What’s it like getting this to TIFF?

Chandler Levack: It’s extraordinary. I’m from Toronto and I’ve been going to TIFF for 17 years in so many different capacities ever since I was a university student, so I feel like the festival has made such a huge imprint on my life. It’s introduced me to some of my favorite movies of all time and directors, so to be at the same festival that Steven Spielberg is at is utterly extraordinary. Also, just to have this incredible spotlight shone on the movie and to be part of the Canadian film community this year is really exciting and Isaiah has been recognized as the TIFF Rising Star, which really means the world to me because I just think he did such a brilliant generous performance. He worked so hard that to have this talent recognized like this is really cool.

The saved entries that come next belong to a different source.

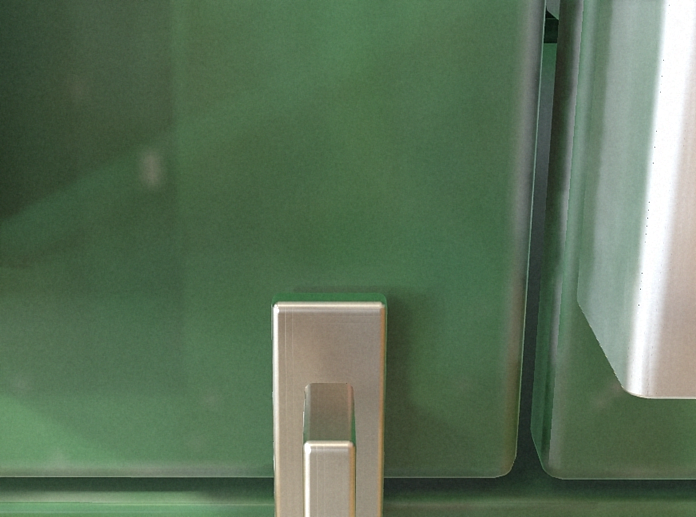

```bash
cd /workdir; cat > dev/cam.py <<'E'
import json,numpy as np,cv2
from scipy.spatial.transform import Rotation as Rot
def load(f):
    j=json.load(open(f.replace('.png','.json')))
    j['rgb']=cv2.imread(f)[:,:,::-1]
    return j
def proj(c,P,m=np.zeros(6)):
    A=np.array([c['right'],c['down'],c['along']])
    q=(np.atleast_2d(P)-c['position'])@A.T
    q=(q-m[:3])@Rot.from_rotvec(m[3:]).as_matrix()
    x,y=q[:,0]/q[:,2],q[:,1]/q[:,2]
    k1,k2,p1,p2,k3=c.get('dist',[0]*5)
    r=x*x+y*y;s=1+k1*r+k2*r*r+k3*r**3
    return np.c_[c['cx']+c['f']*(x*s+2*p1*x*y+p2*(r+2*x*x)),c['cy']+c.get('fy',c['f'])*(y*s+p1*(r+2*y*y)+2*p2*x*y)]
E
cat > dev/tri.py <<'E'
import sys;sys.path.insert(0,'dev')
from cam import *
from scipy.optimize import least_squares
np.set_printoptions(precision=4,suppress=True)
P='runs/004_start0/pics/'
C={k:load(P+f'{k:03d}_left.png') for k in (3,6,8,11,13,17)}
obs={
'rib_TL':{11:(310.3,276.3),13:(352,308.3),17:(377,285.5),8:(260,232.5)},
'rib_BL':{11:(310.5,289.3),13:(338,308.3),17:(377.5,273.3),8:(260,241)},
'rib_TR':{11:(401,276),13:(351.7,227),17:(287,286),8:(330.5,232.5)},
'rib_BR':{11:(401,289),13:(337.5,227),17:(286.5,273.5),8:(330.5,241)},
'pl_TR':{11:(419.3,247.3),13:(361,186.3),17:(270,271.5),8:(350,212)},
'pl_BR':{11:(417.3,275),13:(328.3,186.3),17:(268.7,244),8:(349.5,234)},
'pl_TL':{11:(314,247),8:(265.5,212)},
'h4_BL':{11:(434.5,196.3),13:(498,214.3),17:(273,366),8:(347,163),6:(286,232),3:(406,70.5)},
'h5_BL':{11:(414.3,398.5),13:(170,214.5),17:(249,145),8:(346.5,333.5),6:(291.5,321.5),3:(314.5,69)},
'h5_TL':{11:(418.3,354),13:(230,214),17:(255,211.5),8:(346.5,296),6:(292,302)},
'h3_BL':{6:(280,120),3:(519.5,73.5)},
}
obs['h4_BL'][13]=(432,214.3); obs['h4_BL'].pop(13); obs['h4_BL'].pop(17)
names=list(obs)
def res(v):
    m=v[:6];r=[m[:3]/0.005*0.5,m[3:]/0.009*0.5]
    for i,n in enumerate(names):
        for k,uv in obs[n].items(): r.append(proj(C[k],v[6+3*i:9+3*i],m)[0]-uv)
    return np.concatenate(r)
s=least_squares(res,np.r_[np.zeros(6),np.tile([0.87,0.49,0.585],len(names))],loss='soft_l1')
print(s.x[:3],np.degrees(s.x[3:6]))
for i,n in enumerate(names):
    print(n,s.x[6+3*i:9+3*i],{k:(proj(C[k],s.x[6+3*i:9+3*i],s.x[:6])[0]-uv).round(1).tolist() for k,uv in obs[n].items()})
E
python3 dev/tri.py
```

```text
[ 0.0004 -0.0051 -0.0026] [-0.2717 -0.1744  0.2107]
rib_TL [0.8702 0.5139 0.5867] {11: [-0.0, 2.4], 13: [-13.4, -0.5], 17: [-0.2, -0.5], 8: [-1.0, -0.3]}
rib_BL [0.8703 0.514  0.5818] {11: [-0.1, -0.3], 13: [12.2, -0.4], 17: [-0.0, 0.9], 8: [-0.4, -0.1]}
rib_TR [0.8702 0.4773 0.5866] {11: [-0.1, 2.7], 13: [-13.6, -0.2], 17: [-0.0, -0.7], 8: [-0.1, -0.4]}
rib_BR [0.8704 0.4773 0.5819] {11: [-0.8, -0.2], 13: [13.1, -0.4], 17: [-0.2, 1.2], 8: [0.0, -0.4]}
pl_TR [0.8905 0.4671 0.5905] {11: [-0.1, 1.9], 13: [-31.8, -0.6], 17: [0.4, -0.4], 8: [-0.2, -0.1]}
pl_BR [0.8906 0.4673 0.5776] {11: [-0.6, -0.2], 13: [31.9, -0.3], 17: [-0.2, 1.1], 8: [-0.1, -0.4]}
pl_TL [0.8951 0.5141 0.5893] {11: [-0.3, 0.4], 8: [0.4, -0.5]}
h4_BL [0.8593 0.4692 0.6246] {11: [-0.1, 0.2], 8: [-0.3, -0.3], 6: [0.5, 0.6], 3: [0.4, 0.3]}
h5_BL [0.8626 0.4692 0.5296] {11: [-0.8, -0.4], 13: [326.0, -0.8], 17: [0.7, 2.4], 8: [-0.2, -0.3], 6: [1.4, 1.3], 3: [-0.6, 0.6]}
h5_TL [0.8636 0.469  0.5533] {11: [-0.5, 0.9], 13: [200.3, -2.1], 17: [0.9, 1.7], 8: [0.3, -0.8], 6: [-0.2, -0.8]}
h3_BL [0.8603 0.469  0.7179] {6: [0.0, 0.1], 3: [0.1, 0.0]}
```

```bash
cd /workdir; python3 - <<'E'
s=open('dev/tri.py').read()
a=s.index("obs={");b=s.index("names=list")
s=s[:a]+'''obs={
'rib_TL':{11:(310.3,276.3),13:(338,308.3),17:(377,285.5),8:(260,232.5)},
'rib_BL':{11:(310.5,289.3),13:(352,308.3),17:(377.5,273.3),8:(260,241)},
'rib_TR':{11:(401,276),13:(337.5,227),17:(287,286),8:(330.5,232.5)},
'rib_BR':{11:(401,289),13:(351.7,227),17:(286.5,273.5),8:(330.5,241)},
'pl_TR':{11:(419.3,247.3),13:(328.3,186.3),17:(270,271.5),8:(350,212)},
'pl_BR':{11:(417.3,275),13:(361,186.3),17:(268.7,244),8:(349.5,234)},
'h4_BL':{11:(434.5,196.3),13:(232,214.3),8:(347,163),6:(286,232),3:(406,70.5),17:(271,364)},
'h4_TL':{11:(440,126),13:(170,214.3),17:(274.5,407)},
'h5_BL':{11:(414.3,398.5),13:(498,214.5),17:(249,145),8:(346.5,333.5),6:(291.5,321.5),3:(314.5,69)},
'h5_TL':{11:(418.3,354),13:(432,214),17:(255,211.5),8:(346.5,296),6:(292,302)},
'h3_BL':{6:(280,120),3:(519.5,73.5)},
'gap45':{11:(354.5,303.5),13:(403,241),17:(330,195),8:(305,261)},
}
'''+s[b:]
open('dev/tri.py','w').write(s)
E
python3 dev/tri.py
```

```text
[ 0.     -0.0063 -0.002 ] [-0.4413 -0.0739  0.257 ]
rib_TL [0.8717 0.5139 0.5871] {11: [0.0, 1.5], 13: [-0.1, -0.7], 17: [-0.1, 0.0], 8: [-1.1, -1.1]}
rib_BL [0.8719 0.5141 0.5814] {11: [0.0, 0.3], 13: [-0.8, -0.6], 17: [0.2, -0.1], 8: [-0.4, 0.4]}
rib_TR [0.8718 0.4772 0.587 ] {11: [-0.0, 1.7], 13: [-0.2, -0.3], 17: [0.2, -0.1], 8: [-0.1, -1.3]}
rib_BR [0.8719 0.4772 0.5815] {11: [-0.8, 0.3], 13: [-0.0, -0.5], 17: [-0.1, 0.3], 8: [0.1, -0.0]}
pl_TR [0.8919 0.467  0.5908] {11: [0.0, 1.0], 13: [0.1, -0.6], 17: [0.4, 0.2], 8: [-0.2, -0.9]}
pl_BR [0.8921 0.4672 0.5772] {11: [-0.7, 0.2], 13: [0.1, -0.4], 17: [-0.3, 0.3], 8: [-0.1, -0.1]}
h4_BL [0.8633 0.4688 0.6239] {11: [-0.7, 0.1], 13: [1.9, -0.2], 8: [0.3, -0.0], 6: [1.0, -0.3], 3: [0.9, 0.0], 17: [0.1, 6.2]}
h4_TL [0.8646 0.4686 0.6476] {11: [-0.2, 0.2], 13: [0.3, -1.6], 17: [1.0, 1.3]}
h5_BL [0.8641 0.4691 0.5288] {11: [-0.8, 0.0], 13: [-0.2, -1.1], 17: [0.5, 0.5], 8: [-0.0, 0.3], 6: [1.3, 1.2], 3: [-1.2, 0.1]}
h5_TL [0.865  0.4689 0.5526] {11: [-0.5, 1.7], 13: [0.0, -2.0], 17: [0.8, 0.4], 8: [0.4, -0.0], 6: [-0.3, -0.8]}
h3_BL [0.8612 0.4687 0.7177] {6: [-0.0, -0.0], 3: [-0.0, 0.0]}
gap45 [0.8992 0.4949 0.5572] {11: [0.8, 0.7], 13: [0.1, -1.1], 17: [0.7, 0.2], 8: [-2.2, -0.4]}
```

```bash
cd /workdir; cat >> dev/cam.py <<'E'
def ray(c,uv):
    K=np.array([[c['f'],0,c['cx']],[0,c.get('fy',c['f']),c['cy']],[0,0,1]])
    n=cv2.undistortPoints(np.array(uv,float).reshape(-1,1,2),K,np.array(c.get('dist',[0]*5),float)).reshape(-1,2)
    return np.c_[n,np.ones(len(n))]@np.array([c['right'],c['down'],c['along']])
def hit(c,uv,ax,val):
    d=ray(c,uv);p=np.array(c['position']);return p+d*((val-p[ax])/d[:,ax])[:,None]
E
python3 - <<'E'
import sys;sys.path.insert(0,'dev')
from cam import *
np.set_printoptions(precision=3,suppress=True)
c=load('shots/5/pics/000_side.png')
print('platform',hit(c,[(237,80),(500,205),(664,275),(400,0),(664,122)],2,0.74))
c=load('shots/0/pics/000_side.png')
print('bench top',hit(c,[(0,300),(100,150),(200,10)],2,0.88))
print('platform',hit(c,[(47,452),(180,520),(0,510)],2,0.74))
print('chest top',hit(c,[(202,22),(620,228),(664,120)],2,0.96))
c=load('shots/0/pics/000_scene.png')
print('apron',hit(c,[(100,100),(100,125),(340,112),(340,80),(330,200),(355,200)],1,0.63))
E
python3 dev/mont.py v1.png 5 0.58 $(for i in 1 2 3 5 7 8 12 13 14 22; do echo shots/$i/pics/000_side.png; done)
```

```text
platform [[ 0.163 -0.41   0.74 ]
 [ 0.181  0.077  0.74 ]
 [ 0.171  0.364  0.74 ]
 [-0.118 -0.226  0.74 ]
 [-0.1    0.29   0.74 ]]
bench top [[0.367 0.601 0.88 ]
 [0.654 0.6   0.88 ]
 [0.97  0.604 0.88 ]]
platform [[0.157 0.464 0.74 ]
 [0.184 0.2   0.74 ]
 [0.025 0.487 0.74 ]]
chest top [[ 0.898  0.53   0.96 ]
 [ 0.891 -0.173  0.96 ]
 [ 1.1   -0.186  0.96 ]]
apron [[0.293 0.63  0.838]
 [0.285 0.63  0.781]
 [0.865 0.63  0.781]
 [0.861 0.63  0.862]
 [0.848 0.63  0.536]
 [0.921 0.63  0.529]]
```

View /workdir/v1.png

Isaiah, is there more pressure or less when you know you’ve got an award coming?

Isaiah Lehtinen: Honestly, it’s a bit of a load off my shoulders. The initial stress of getting into TIFF was greater than the rising star stuff. I feel like the bottle is full. I’m at capacity. [laughs] Honestly, it’s just a nice pat on the back and a point in the right direction that maybe quells the thoughts of, “Man, did I just suck really bad in the movie?” I haven’t seen the movie yet.

Chandler Levack: Yeah, he hasn’t seen it. And also I’ve never watched it with more than two other people in a room, so the thought of watching it in a room with my friends and family and people who have worked on the film that have never seen it before and also 300 other people, it’s very exciting and very terrifying because I don’t know what to expect. I think I’m still a little bit in shock because I feel like I made this in such a weird vacuum and it’s so personal to me and so much about my life growing up and exactly the kinds of things I was obsessed with, so the idea it could resonate with other people completely blows my mind.

“I Like Movies” will screen at the Toronto Film Festival on September 14th at the TIFF Bell Lightbox on September 14th at 6:30 pm and September 16th at 9:45 pm.